It seems that the final publication of our special issue on species distribution models and the niche is drawing nearer, and to bridge the time for the (admittedly, probably sizable) group of those are checking their RSS feeds daily in expectation of this event, I would like to highlight three other papers of this special issue that have recently become available online. All of them are concerned with inference of process-based or process-oriented distribution models, and together with the other two papers I already blogged about, we cover a relatively wide range of different approaches, applications and issues around the topic of adopting a more process-based modeling approach to understand species distributions.
The first paper “How to understand species’ niches and range dynamics: a demographic research agenda for biogeography” led by Frank Schurr, is a review and perspective on what Frank and Jörn have termed “Dynamic range models (DRMs)”, that is, dynamic hierarchical statistical models for predicting species distributions that are essentially composed of three levels 1) a demographic model that relates environmental predictors to growth 2) a dispersal model 3) an observation model. As opposed to hybrid SDMs, DRMs allow estimating all these processes in parallel, which promises to avoid some of the problems of (hybrid) SDMs with source-sink dynamics and non-equilibrium situations.
Figure 1: The demographic basis of Hutchinsonian niches, range dynamics and biogeographical data. From Schurr et al., in press. Copyright see publisher.
The second paper, “Parameter and uncertainty estimation for process-oriented population and distribution models: data, statistics and the niche” led by Glenn Marion covers a very similar topic, namely hierarchical SDMs (or state-space models), but with the emphasis shifted more towards the technical issues for estimating models with different complexity and different data types. We do so by discussing three case studies, starting with a simple hierarchical SDM that is inferred from static data, over the case of a plant invasion described by several snapshots in time, up to a dynamic example that uses heterogeneous data.

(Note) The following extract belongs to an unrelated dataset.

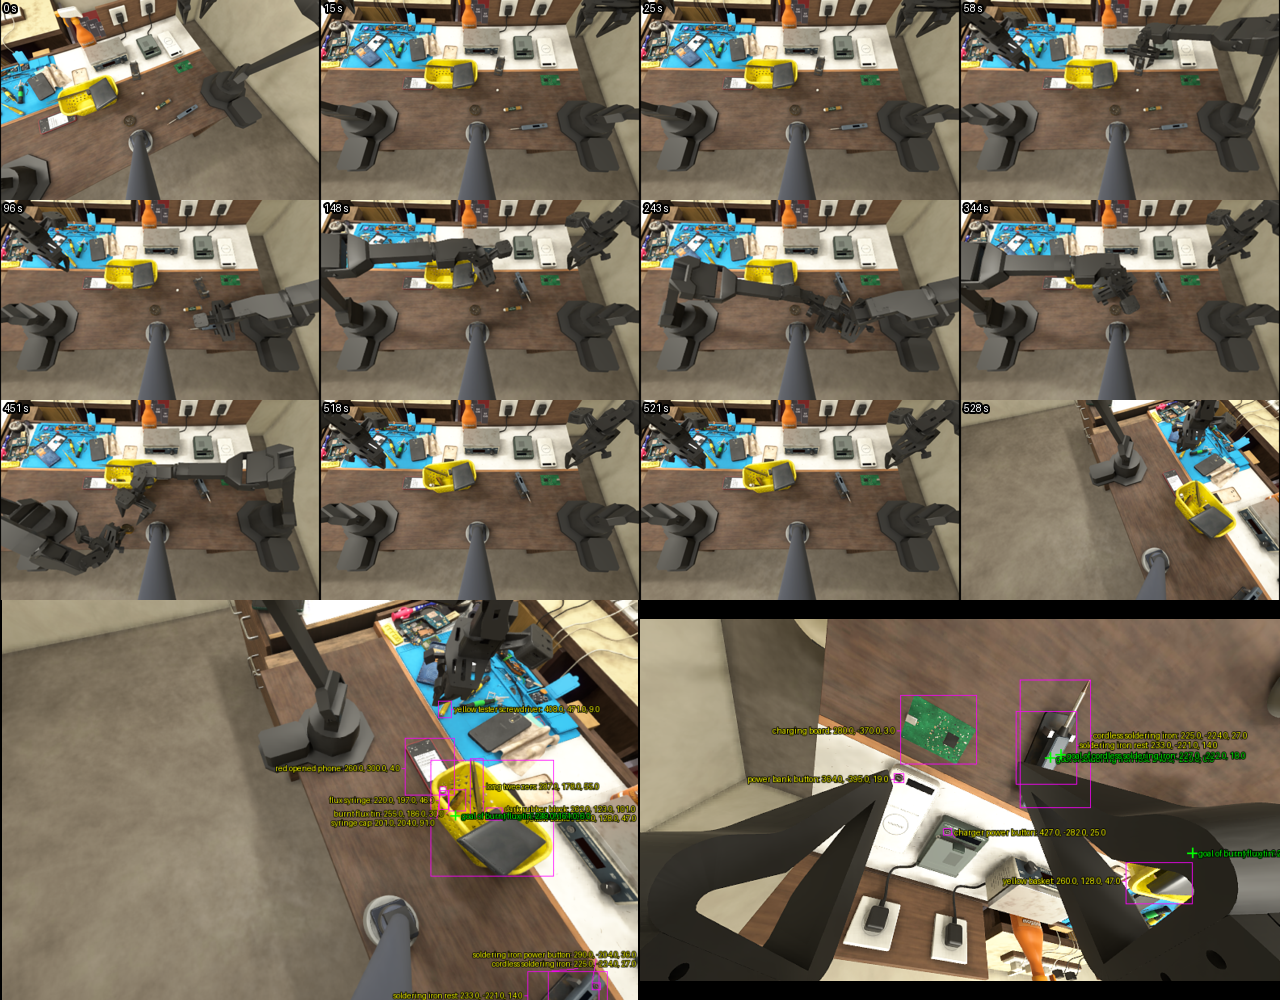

Finally, in “A physiological analogy of the niche for projecting the potential distribution of plants”, Steve Higgins et al. demonstrate that it is possible and actually surprisingly successful (at least I was somewhat surprised that this worked so well) to replace purely correlative models by physiological models of the niche and fit those to distribution data. I thought that this is a very encouraging example of how models that include the abundant prior ecological/physiological information we have in their structure can still be fitted in very much the same way that we fit correlative models at the moment.